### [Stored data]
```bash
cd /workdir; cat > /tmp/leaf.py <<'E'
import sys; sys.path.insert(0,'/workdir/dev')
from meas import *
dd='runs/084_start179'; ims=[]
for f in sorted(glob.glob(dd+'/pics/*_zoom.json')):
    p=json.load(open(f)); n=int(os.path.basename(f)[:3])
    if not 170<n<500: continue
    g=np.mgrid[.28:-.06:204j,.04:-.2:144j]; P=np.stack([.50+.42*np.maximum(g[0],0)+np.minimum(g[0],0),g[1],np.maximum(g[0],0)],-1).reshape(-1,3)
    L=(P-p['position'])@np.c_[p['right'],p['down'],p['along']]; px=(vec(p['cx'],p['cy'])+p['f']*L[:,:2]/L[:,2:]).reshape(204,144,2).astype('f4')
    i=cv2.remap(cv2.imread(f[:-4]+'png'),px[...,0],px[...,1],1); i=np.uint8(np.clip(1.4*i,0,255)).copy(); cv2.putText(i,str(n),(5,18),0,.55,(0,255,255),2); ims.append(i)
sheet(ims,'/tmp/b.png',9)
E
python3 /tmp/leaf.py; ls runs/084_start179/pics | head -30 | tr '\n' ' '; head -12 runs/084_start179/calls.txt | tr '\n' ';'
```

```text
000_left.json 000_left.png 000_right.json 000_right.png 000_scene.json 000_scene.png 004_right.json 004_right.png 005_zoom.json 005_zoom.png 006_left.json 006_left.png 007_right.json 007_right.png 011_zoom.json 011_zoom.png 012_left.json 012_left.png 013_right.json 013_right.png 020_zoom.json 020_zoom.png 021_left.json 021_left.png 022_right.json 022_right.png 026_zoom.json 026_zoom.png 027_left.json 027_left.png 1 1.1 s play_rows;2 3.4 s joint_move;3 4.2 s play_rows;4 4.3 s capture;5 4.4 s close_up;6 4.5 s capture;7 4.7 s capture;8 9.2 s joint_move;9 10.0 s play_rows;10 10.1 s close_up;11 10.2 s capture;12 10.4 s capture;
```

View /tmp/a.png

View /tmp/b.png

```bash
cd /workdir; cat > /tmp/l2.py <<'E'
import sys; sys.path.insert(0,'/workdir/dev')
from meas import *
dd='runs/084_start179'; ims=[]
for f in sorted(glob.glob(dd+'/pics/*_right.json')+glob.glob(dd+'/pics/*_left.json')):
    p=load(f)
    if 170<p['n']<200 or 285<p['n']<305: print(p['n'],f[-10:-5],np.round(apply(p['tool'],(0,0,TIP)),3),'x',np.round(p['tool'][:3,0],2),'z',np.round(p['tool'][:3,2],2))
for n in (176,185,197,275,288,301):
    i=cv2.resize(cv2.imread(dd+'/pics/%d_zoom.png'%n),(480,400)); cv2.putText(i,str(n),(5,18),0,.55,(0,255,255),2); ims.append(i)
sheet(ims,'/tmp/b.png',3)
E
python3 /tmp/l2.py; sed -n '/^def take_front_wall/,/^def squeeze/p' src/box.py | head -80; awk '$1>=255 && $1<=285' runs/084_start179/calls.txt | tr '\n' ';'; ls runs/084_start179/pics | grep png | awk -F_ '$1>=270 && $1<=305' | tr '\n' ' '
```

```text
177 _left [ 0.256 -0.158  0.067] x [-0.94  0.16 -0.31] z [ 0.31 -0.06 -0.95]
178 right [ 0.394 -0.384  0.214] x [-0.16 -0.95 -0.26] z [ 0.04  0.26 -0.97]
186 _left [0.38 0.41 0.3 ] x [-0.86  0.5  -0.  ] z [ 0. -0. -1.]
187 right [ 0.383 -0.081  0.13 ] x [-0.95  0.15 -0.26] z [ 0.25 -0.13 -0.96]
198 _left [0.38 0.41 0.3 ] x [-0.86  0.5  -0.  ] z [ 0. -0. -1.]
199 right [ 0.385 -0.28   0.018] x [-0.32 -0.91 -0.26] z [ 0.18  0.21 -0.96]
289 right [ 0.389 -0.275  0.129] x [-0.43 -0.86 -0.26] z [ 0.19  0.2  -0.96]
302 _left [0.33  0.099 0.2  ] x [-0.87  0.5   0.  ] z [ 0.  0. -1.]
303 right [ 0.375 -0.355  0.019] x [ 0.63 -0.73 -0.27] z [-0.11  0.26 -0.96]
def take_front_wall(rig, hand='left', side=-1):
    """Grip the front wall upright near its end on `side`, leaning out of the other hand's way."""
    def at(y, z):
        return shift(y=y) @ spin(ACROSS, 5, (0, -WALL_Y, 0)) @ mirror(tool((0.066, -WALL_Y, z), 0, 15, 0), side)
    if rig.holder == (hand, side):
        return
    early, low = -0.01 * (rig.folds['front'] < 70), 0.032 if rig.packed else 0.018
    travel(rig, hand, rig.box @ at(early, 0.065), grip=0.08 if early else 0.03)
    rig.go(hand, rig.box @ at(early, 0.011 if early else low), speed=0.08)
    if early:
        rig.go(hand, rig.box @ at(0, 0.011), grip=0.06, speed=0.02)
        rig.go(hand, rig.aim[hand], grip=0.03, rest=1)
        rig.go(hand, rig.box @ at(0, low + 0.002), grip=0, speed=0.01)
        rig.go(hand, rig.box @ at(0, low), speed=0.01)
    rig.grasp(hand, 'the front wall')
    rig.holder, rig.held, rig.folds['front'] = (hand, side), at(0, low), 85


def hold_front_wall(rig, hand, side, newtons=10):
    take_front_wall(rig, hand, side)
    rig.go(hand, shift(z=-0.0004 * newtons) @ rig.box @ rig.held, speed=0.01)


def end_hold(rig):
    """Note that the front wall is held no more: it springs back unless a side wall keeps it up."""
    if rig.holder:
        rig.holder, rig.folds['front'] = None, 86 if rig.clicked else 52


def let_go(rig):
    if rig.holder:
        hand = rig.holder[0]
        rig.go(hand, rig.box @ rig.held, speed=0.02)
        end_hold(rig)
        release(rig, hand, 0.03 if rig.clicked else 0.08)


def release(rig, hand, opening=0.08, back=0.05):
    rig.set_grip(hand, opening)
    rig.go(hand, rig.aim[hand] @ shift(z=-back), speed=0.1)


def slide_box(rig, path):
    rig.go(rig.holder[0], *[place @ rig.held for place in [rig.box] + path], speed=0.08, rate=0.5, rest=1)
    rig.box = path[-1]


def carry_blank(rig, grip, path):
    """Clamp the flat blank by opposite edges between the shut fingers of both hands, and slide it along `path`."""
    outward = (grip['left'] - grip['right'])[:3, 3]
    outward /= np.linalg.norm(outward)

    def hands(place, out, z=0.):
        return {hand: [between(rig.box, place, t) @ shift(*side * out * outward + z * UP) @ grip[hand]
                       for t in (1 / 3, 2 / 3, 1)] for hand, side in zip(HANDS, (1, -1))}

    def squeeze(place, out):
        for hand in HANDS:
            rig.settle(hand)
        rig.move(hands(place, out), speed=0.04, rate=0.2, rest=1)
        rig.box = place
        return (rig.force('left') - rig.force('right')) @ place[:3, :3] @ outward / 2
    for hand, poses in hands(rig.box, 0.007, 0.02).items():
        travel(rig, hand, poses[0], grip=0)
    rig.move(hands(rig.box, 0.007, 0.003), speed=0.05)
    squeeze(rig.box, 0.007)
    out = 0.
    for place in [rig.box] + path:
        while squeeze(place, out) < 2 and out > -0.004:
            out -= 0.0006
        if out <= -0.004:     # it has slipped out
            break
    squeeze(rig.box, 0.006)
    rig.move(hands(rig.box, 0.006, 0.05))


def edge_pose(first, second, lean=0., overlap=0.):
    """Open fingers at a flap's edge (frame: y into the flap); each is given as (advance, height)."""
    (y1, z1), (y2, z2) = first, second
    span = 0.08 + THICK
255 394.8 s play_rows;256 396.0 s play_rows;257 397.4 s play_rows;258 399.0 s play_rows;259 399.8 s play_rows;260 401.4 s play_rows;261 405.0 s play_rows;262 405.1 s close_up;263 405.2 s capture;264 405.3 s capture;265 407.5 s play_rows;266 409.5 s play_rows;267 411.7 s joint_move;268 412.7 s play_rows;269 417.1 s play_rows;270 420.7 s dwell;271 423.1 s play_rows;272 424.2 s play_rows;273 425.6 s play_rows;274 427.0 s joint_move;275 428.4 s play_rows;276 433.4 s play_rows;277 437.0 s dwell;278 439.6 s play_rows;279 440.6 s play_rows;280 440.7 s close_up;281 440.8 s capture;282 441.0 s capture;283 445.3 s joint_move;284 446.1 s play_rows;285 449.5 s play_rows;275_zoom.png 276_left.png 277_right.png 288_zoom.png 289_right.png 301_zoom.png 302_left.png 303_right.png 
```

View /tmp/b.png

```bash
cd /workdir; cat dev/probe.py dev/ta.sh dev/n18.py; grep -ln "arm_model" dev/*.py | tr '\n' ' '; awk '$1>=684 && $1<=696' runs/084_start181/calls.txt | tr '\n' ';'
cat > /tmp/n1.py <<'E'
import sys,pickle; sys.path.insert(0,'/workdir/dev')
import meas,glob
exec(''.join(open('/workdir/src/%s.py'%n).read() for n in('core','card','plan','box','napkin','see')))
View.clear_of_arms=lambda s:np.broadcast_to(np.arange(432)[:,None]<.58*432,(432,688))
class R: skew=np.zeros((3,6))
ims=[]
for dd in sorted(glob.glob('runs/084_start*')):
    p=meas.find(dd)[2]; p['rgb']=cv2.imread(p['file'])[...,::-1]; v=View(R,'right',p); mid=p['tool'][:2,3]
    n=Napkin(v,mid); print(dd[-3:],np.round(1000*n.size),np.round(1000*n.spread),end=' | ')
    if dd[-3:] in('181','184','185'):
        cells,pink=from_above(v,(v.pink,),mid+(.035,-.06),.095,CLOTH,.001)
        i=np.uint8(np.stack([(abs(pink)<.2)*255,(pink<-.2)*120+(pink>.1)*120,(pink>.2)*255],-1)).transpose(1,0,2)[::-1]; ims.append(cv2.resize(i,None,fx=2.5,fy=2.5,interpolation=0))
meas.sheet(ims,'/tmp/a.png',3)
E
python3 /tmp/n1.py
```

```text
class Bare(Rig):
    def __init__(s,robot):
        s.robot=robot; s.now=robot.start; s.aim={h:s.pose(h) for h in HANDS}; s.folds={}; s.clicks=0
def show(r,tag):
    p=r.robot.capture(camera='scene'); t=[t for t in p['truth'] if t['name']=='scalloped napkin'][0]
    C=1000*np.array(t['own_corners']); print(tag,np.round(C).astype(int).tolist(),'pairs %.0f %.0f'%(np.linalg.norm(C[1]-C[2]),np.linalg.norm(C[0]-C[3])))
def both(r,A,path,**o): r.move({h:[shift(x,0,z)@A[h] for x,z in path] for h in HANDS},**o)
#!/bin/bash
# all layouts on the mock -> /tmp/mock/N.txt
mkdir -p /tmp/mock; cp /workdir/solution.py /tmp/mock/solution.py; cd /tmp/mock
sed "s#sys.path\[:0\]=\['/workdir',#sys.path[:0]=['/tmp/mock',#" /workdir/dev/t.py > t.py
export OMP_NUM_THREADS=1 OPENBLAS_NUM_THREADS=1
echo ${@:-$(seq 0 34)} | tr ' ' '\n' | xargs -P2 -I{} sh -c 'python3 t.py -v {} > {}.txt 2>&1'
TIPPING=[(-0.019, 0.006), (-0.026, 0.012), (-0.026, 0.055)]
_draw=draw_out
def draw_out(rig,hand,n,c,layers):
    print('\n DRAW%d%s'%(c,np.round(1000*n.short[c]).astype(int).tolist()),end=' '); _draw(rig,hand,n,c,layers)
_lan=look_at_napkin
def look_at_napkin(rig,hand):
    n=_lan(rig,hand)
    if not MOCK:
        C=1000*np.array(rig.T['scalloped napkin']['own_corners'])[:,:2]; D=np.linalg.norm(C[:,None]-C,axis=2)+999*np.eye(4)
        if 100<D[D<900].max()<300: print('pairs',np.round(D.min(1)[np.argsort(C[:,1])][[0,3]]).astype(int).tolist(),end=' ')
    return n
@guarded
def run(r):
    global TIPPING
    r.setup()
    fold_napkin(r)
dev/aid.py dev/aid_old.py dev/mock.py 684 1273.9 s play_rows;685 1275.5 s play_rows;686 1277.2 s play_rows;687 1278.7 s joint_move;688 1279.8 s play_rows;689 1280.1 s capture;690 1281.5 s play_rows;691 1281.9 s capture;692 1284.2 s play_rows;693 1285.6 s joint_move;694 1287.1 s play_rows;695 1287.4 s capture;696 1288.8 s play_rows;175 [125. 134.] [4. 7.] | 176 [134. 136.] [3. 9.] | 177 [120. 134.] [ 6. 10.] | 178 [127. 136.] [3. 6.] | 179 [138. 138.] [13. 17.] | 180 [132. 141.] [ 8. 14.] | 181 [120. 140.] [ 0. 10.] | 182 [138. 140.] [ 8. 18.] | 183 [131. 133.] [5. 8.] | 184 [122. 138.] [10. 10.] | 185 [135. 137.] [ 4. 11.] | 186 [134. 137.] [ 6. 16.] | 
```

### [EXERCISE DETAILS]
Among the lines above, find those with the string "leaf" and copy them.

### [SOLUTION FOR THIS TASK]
cd /workdir; cat > /tmp/leaf.py <<'E'
python3 /tmp/leaf.py; ls runs/084_start179/pics | head -30 | tr '\n' ' '; head -12 runs/084_start179/calls.txt | tr '\n' ';'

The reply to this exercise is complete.